“The dream of our founders has arrived in our time”
November 5th, 2008America and the world wakes up this morning to learn that the American dream has at last become a reality. In his six minute acceptance speech, that was both modest and sober yet demontrated beyond all doubt that hi eloquence comes from within, not from the speech writers.Barack Hussein Obama,
“If there is anyone out there who still doubts that America is a place where all things are possible; who still wonders if the dream of our founders is alive in our time; who still questions the power of our democracy, tonight is your answer,” he said.
“It’s been a long time coming, but tonight, because of what we did on this day, in this election, at this defining moment, change has come to America.”
The result was never in doubt as the night unfolded but by around 4 AM GMT it becaame clear that the majority was almost as huge of that won by Bill Clinton in his second term, with 338 electoral college votes cast for Obama against just 155 votes for John McCain. The eight-year reign of George W Bush has ended. Although Bush remains in charge of the White House until 20 January 2009, from this day on he wil consult wiith Obama when any major problems arise.
The result brought tears to the eyes of the Rev Jesse Jackson, the veteran black politician, who himself bid to win the Presidency. Like Obama, Jackson was inspired by the dream of Martin Luther king who lit the fires of the civil rights movement with his ‘I have a dream’ speech in 1963. The news that there will be an Afro-American in the White House is a tonic for black people everywhere. The turn-out at the polls was an all-time record for an American election. Obama’s eloquence, combined with the brilliance of his organisation and the $5 billion he was able to raise brought out the black vote. Many black votes voted for the first time in their lifetime.
But in his acceptance speech Obama re-iterated that although he is black, Democrat, liberal and left-wing, that he wants to form something like a government of national unity.
‘We are, and always will be, the United States of America”
In the last few weeks Obama has been helped by the financial crisis. We shall never know whether Obama would have won, in the melt-down had not occurred, if George W Bush, had not had to back-track on his free market beliefs and pump billions of Goverment money into the economy and near-nationalise leading banks. But the crisis gave Obama his chance to kill the negative campaigning that attempted to brand him a man of insufficient experience to be entrusted with the world’s top job. The team of Hilary Clinton, in the Democratic primaries, and some of the Republicans in John McCain’s team, played on fears that Obama was not to be trusted with nuclear button.
During the campaign there were also repeated attempts to play on the racial prejudice, which undoubedly exist in the minds and hearts of some American. Early in the campaign there was a concerted attempt to cast Obama as a black revolutinary, by using the words of his long-time pastor, Jerimiah Wright. The Murdoch-owned Fox Television repeatedly used his full name, Barack Hussein Obama, to imply that he sympathesied with Musliim terrorists.

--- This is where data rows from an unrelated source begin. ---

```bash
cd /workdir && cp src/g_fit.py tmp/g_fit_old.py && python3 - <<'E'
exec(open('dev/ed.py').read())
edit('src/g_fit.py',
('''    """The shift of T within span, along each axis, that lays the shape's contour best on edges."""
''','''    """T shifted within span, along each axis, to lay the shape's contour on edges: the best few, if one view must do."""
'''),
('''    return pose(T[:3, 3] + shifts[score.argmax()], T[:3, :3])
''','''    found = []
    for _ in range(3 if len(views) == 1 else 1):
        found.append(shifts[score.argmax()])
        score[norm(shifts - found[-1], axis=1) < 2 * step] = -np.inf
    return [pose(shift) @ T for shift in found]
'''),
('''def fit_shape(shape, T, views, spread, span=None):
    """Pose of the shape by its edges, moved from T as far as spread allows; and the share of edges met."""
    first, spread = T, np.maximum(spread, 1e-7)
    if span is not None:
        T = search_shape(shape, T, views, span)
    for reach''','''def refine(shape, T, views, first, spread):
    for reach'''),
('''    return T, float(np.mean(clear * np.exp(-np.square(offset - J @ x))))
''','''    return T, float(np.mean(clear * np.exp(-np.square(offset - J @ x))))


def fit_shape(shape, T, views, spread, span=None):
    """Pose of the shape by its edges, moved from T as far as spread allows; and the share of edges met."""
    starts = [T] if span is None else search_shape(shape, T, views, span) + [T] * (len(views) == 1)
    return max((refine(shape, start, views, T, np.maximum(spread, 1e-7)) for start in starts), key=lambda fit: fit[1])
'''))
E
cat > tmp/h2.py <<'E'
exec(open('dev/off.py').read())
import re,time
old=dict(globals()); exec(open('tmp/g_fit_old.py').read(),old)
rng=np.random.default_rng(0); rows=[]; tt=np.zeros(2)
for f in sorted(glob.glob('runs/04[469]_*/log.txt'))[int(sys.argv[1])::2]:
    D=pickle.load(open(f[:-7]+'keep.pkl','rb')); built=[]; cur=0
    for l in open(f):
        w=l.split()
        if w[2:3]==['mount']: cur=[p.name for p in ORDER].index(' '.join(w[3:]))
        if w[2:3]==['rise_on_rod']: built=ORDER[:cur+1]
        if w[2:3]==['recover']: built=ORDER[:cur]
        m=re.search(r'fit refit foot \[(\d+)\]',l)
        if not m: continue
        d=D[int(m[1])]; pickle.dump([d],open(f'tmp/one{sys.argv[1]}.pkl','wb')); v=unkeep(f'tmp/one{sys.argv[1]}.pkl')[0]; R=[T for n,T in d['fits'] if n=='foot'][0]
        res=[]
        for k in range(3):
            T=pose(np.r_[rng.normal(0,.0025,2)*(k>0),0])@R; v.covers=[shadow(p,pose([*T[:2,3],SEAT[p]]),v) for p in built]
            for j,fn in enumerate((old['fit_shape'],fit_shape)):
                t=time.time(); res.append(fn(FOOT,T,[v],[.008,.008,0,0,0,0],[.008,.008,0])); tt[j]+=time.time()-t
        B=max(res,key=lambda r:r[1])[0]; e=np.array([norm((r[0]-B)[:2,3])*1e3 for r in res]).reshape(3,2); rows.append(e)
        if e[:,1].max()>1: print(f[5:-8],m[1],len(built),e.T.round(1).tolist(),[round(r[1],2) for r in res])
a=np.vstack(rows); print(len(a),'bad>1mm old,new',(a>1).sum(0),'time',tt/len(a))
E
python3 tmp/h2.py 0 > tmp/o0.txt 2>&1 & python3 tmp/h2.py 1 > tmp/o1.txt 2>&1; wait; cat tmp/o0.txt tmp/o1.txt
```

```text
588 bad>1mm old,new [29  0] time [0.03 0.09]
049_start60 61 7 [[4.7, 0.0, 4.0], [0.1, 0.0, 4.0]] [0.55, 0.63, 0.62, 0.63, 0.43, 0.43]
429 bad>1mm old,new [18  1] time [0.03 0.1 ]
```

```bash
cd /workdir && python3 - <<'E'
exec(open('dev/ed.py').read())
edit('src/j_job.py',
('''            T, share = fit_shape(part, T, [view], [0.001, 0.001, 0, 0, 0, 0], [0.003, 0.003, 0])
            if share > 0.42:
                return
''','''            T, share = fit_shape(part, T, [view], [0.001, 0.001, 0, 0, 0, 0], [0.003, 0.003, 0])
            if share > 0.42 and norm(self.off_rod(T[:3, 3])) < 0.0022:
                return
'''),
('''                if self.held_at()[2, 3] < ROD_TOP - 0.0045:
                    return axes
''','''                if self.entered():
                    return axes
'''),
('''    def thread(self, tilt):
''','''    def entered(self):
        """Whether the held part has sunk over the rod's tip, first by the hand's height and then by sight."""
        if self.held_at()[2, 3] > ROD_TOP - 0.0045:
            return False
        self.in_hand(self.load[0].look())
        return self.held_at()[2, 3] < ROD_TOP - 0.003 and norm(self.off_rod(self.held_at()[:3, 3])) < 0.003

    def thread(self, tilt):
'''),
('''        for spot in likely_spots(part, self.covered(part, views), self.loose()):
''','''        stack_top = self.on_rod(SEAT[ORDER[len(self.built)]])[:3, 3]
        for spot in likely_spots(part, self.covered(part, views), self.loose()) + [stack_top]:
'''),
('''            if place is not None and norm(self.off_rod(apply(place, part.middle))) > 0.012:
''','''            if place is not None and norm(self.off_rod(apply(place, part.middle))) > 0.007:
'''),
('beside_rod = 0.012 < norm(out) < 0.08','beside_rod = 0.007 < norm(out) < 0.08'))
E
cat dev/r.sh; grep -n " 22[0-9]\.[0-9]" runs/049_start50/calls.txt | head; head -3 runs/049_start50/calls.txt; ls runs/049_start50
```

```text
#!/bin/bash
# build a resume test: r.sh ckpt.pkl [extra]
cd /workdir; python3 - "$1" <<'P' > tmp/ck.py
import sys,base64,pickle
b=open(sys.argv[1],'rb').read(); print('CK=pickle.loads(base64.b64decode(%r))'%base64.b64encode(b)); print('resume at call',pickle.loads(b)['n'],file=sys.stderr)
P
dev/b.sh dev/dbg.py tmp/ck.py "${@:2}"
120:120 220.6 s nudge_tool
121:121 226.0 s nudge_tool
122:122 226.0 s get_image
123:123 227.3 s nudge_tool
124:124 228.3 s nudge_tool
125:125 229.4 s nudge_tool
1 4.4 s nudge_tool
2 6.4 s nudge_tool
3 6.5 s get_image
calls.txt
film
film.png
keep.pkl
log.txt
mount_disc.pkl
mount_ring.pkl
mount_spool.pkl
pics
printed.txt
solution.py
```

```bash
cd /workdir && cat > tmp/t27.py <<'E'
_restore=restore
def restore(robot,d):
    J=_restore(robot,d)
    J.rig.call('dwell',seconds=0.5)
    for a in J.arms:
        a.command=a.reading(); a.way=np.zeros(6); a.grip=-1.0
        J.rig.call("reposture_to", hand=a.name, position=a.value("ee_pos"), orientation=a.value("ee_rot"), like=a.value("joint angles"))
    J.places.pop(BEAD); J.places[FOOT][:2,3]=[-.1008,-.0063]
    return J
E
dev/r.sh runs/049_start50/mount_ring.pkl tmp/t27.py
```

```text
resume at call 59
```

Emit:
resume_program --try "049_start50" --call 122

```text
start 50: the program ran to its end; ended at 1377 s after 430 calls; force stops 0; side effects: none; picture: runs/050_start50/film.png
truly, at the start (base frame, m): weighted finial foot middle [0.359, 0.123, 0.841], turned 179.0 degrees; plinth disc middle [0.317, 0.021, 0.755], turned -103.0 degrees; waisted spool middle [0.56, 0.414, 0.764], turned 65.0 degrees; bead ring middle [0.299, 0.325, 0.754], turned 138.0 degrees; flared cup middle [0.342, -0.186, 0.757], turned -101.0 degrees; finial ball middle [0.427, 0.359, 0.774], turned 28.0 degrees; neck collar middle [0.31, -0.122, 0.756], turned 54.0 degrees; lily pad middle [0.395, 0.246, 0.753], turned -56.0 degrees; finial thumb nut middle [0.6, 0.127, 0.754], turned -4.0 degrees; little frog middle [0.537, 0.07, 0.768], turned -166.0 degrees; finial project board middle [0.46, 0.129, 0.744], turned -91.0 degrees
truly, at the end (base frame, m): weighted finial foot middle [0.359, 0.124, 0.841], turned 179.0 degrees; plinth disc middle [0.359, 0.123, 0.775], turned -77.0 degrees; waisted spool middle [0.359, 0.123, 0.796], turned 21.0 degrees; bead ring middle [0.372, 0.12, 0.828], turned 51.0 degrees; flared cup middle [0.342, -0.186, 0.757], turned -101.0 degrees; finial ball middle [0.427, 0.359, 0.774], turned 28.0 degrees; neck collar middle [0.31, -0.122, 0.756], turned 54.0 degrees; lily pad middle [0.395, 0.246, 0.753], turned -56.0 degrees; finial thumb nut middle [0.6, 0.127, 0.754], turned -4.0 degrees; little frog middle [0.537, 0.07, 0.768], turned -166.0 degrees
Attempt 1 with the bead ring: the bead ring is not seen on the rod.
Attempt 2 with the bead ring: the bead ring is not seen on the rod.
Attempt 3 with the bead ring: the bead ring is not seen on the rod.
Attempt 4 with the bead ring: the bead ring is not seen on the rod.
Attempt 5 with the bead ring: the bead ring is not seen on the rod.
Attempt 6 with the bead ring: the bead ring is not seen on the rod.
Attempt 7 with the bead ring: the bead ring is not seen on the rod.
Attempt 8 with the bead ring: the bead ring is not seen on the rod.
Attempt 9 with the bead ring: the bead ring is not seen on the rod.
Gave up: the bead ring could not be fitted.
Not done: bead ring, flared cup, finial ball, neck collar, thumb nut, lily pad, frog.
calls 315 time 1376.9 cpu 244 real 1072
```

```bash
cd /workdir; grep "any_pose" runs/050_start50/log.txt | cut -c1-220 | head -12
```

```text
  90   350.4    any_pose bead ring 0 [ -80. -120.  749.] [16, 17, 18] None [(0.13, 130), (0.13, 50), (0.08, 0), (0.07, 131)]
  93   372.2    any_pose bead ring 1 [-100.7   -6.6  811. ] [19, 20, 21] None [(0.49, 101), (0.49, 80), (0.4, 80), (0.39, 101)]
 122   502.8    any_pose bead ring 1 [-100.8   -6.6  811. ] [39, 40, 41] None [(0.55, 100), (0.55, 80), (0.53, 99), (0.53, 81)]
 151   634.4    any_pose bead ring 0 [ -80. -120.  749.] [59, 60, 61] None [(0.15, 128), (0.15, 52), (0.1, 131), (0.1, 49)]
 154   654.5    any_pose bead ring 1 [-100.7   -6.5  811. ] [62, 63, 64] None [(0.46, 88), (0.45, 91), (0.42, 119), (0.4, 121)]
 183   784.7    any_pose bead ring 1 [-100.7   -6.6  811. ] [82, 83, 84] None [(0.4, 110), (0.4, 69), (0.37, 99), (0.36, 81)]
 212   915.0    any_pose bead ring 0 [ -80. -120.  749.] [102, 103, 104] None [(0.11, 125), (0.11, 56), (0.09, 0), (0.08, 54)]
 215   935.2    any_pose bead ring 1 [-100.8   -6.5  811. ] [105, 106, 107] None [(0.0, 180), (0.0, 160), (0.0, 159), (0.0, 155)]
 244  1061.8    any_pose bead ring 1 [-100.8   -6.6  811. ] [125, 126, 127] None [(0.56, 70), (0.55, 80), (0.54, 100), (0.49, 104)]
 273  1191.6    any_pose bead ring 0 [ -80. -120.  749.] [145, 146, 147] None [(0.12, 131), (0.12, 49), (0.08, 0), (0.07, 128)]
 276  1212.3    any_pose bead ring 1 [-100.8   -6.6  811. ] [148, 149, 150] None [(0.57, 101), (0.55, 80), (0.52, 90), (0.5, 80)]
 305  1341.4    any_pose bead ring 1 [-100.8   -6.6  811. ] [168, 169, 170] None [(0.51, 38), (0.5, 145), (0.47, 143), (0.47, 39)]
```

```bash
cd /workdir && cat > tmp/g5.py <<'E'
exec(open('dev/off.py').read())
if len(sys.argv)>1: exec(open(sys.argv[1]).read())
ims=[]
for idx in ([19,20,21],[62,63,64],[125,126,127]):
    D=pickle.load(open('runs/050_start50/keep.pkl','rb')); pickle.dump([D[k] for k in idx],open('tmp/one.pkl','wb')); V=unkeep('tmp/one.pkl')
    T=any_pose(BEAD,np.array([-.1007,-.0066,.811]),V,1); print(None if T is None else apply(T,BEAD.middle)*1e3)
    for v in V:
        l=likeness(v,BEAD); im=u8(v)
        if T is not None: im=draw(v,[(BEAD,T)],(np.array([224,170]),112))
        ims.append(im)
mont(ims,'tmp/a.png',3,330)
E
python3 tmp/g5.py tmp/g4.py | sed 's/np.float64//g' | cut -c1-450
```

Rupert Murdoch himself appeared on US television last night to voice his continued fears about Obama’s leftyness. But his papers in London were already being printed with hugely positive headlines. The Sun proclaimed:
One giant leap for mankind
The headline writers of The Times called it a ‘New World’. Their first leader could not have been more positive. Here is the opening:
Barack Obama fulfills the dream
Forty years after the murder of Martin Luther King the United States has elected an African American president. It is a moment to savour
This is not to belittle the Republican candidate John McCain. We knew from his life that he is a brave man. We know from his campaign that he is a good man. But, from today, a black child born in America will look on his nation with greater pride because he will feel that the highest office in the land is open to him. The American nation will replenish the confidence that it has lately lost. In the eyes of the world, the slate will be clean and the pretext, always spurious, for anti-Americanism has been removed. On his very first day, and without doing a thing, Barack Obama has brought America together and brought America closer to the world.
And here is the conclusion:
But the achievements, the arguments, the what-ifs, the fear of disappointment: these are not for now. The essential point about President Barack Obama is the privilege of being able to write this sentence. A black man has been elected to the highest office of the most powerful country of the world and, to borrow one of his own phrases, a righteous wind is at his back.
Whether Obama will actually be able to do enough to save the world from a major recession. But this far the stock markets are giving him the thumbs up. Wall Street rose 4 per cent on election day as the predictions were showing a clear Obama victory. Asian markets rose by about 5 per cent this morning after his victory was confirmed.